NCT number NCT01151137
Other study ID # EFC11405
Secondary ID 2010-019791-73U1
Status Terminated
Phase Phase 3
First received June 22, 2010
Last updated October 23, 2012
Start date July 2010
Est. completion date September 2011

Study information

Verified date October 2012
Source Sanofi
Contact n/a
Is FDA regulated No
Health authority United States: Food and Drug Administration
Study type Interventional

Clinical Trial Summary

Primary Objective:

- Demonstrate the efficacy of Dronedarone in preventing major cardiovascular events (stroke, systemic arterial embolism, myocardial infarction or cardiovascular death) or unplanned cardiovascular hospitalization or death from any cause in patients with permanent Atrial Fibrillation [AF] and additional risk factors

Secondary Objective:

- Demonstrate the efficacy of Dronedarone in preventing cardiovascular death

This was an event-driven study where a common study end date [CSED] was to be determined by Steering Committee based on the number of events (stroke, systemic arterial embolism, myocardial infarction or cardiovascular death).


Description:

The study period per participant was variable depending on the enrollment in the study.

A final follow-up visit had to occur within 1 month after the CSED.

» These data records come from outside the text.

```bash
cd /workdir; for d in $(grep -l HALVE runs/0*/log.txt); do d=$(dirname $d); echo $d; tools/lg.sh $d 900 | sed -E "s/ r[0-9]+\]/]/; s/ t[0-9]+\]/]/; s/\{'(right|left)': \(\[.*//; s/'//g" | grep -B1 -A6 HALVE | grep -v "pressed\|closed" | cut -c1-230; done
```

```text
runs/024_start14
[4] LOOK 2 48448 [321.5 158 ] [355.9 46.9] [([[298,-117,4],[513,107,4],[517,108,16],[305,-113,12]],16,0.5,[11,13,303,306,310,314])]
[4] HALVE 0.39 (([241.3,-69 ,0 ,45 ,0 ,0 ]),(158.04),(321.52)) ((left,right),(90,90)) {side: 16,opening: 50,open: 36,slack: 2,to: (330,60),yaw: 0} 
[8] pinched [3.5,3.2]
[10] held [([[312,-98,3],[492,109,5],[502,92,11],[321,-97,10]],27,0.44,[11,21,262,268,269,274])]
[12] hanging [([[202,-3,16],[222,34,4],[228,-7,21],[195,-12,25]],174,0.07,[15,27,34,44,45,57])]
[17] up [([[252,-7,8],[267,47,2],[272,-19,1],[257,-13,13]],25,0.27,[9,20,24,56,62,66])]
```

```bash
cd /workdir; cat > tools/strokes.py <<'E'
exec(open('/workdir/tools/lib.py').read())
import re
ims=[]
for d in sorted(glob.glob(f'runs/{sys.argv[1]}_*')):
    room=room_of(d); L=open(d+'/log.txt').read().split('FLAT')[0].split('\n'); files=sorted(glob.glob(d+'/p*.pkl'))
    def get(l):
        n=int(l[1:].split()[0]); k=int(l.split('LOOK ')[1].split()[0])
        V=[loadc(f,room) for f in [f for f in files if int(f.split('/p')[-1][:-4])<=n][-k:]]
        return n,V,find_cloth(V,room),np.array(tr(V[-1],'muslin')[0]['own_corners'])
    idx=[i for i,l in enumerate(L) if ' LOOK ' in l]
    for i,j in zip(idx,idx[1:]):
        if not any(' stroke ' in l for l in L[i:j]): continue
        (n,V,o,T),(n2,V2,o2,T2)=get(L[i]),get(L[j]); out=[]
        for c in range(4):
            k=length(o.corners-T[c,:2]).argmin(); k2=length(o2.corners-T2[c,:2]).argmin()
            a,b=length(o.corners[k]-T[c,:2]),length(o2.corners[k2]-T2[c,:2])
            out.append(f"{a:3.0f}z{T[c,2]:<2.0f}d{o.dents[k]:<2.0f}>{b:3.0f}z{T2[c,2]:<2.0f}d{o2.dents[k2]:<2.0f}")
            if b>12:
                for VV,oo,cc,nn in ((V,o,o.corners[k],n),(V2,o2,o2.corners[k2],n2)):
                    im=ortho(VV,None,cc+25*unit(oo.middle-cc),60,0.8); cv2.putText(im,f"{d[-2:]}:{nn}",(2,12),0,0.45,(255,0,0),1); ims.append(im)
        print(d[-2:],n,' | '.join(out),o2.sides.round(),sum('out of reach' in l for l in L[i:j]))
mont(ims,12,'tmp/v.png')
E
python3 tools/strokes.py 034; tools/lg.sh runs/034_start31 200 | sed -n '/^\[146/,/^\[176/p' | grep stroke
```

Recruitment information / eligibility

Status Terminated
Enrollment 3236
Est. completion date September 2011
Est. primary completion date September 2011
Accepts healthy volunteers No
Gender Both
Age group 65 Years and older
Eligibility Inclusion criteria:

- Permanent AF defined by the presence of all of the following criteria:

- Availability of one 12-lead ECG not more than 14 days prior to randomization showing that the patient is in AF or atrial flutter;

- Availability of documentation (including either rhythm strips or medical report of the rhythm) showing that the patient was in AF or atrial flutter at least 6 months prior to randomization;

- No evidence of sinus rhythm in the period between these two documentations of AF;

- Decision of the patient and physician to allow AF to continue without further efforts to restore sinus rhythm.

- At least one of the following risk criteria:

- Coronary artery disease;

- Prior stroke or Transient Ischemic Attack [TIA];

- Symptomatic heart failure;

- Left ventricular ejection fraction [LVEF] less or equal to 0.40;

- Peripheral arterial occlusive disease;

- Aged 75 years or older with both hypertension and diabetes mellitus.

Exclusion criteria:

- Paroxysmal AF;

- Persistent AF without a decision to allow AF to continue without further efforts to restore sinus rhythm;

- Heart failure of New-York Heart Association [NYHA] class IV or recent unstable NYHA class III.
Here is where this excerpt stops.